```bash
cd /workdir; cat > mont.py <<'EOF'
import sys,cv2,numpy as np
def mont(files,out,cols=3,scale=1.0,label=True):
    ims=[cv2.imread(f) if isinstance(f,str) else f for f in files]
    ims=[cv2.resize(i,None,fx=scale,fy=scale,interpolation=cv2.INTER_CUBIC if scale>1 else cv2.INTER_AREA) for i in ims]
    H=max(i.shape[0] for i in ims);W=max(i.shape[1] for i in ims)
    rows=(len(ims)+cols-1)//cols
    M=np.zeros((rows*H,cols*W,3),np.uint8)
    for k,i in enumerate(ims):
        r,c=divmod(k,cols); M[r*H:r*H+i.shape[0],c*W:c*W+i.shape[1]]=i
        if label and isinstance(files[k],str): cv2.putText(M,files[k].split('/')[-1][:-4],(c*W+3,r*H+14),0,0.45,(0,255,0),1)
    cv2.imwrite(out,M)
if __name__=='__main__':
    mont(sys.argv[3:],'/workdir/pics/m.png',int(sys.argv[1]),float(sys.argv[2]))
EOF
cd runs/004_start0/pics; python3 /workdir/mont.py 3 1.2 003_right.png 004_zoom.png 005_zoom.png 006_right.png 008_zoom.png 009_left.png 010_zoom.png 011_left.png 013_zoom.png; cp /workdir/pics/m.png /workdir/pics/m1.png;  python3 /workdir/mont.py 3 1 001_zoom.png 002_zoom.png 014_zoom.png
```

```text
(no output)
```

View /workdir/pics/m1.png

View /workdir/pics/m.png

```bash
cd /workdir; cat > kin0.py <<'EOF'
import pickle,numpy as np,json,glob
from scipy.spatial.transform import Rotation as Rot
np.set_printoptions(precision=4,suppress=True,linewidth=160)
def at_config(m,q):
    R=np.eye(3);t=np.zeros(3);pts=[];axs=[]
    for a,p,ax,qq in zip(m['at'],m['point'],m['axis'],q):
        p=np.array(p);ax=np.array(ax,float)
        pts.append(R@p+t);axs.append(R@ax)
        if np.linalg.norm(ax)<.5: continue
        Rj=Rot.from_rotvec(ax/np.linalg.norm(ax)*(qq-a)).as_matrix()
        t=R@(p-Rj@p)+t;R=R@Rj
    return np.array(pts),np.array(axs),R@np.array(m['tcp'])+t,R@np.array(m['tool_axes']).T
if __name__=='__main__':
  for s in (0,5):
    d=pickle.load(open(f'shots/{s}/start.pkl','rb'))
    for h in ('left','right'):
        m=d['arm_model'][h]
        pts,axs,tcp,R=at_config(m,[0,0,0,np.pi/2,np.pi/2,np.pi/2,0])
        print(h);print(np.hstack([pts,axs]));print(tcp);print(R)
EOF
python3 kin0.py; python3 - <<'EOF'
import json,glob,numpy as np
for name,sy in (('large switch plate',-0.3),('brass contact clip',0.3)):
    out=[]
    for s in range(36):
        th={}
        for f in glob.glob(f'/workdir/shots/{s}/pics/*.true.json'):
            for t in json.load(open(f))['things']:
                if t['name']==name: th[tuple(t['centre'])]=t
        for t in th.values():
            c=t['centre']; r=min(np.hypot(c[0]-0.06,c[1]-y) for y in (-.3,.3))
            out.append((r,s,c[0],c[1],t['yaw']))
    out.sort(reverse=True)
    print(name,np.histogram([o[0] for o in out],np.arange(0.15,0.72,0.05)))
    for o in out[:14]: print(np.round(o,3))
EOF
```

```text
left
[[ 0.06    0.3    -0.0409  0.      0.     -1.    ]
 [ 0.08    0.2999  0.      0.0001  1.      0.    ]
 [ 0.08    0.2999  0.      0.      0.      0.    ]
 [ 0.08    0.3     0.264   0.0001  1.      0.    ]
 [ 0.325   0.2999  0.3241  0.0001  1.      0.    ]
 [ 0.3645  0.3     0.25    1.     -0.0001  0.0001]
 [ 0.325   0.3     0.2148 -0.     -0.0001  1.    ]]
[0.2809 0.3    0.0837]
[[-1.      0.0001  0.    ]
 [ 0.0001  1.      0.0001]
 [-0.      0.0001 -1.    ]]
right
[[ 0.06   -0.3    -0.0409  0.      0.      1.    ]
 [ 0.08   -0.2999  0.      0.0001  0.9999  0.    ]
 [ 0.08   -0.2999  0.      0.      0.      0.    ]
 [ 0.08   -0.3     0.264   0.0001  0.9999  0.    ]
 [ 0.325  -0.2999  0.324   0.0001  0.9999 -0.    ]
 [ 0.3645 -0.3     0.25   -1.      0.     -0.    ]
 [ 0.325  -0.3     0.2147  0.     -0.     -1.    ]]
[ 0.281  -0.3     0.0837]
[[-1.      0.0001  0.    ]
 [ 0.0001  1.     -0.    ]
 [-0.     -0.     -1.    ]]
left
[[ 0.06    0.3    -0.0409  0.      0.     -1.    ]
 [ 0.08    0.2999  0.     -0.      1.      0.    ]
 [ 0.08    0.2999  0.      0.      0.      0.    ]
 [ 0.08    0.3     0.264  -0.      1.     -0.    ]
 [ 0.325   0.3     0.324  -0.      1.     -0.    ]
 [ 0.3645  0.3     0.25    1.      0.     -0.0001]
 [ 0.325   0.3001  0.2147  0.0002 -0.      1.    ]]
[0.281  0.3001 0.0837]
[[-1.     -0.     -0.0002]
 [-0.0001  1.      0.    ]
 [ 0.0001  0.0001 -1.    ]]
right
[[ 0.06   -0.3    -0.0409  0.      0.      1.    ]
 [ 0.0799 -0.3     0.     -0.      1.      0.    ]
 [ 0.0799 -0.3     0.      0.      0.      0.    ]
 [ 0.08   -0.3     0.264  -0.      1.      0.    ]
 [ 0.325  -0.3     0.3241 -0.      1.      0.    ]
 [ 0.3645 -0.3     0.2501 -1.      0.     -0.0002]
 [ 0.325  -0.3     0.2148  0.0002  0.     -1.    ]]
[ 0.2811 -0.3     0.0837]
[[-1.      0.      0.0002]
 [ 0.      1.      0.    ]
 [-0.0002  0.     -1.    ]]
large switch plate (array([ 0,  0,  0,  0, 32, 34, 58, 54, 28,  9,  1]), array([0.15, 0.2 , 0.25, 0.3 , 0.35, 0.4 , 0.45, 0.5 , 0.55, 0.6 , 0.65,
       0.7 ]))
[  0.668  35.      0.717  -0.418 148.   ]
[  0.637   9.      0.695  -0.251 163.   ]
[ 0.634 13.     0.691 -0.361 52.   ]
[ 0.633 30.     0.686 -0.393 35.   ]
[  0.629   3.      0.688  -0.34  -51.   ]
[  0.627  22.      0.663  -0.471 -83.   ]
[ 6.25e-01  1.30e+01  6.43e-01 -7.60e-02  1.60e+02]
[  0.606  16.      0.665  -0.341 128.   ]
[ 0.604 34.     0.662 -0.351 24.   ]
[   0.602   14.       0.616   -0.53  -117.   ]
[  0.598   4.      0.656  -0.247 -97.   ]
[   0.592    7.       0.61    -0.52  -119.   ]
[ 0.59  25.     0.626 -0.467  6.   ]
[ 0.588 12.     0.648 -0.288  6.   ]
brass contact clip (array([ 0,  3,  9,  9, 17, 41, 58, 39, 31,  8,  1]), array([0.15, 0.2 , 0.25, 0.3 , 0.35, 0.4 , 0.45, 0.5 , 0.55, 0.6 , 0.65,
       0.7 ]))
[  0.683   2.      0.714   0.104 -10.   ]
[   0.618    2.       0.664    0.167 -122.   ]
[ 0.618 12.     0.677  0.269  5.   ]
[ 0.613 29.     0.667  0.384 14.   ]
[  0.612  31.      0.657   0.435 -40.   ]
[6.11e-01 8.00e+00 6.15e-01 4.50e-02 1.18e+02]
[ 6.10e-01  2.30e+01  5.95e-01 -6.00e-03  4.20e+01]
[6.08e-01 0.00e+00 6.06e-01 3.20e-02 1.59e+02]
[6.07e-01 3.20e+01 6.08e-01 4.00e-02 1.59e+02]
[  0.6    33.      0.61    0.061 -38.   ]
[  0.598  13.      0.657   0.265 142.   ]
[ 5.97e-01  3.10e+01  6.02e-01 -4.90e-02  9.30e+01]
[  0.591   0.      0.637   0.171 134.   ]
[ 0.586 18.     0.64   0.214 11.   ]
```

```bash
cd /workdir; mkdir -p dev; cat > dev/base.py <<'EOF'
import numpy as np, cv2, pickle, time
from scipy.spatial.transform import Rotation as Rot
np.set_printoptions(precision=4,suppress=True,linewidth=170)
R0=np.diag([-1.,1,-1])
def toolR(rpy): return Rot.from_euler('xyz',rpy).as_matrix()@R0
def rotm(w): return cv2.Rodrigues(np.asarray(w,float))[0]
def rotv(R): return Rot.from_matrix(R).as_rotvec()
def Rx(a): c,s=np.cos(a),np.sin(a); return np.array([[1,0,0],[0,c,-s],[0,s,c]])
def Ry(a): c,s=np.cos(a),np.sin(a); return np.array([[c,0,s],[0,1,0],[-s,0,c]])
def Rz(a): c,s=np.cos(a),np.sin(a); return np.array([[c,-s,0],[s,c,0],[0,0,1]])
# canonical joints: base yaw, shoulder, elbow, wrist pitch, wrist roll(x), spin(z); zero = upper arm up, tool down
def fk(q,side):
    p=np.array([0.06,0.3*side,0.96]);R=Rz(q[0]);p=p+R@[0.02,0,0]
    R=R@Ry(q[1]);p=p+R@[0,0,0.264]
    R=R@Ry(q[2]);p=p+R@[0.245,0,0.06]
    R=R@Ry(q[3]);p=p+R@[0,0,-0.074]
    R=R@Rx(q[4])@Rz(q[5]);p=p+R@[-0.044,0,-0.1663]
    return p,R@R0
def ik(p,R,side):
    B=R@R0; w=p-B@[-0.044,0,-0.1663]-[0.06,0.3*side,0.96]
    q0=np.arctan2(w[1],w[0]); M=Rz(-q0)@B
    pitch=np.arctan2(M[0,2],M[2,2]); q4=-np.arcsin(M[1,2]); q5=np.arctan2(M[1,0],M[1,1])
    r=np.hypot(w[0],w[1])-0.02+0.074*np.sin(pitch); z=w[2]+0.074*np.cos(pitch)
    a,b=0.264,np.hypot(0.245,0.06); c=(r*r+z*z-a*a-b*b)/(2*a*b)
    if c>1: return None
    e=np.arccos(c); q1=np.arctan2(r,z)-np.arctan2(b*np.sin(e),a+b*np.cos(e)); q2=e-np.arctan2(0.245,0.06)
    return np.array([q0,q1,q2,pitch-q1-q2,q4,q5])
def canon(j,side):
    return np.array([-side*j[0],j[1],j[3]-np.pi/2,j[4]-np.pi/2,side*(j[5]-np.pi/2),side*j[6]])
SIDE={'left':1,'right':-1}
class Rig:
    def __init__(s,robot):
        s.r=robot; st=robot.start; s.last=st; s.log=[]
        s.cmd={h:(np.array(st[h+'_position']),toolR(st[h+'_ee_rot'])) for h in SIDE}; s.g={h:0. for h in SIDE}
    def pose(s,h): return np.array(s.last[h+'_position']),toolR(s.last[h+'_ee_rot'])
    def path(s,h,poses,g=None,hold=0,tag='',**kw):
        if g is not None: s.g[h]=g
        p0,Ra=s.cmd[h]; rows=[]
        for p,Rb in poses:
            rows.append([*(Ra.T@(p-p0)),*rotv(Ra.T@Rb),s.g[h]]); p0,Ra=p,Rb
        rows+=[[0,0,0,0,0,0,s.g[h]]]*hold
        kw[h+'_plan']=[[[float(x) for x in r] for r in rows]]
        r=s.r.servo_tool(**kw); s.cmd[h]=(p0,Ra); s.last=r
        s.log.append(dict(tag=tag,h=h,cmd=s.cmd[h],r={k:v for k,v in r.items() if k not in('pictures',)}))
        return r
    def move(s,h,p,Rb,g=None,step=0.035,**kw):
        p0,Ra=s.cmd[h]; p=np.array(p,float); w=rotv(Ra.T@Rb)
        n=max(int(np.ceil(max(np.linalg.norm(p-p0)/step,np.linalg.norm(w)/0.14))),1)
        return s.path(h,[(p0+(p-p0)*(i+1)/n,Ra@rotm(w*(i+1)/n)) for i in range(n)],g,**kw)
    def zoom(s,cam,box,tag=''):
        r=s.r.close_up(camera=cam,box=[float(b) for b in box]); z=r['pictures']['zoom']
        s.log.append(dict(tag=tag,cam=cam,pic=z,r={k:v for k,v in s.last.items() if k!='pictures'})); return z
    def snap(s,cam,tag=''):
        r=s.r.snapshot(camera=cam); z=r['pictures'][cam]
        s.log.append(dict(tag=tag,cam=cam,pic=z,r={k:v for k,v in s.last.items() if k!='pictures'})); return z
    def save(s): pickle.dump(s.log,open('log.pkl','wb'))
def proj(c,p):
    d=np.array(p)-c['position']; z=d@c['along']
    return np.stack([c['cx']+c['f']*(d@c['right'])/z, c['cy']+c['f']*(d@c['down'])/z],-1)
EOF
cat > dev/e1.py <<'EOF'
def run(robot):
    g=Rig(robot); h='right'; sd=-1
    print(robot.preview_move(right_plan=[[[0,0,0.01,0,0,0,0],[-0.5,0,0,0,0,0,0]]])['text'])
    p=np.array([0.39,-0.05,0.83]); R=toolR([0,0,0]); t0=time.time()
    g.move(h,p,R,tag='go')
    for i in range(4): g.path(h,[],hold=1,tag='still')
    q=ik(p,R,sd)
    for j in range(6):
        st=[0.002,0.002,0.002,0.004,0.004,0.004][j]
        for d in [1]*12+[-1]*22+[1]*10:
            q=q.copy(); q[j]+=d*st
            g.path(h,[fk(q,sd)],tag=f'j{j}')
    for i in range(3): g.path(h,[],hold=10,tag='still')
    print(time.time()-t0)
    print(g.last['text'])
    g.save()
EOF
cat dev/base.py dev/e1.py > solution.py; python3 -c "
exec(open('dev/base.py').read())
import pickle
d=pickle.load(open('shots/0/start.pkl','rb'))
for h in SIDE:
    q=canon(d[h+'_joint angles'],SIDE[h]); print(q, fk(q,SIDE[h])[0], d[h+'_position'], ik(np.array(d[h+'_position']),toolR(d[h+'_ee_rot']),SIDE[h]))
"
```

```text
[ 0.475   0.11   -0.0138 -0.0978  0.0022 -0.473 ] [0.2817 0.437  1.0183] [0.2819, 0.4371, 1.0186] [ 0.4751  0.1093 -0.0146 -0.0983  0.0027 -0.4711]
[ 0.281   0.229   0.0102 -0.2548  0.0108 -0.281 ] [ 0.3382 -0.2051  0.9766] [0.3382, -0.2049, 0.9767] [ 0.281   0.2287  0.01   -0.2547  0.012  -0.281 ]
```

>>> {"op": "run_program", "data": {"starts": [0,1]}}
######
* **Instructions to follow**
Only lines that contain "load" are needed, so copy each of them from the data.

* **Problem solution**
    d=pickle.load(open(f'shots/{s}/start.pkl','rb'))
            for t in json.load(open(f))['things']:
d=pickle.load(open('shots/0/start.pkl','rb'))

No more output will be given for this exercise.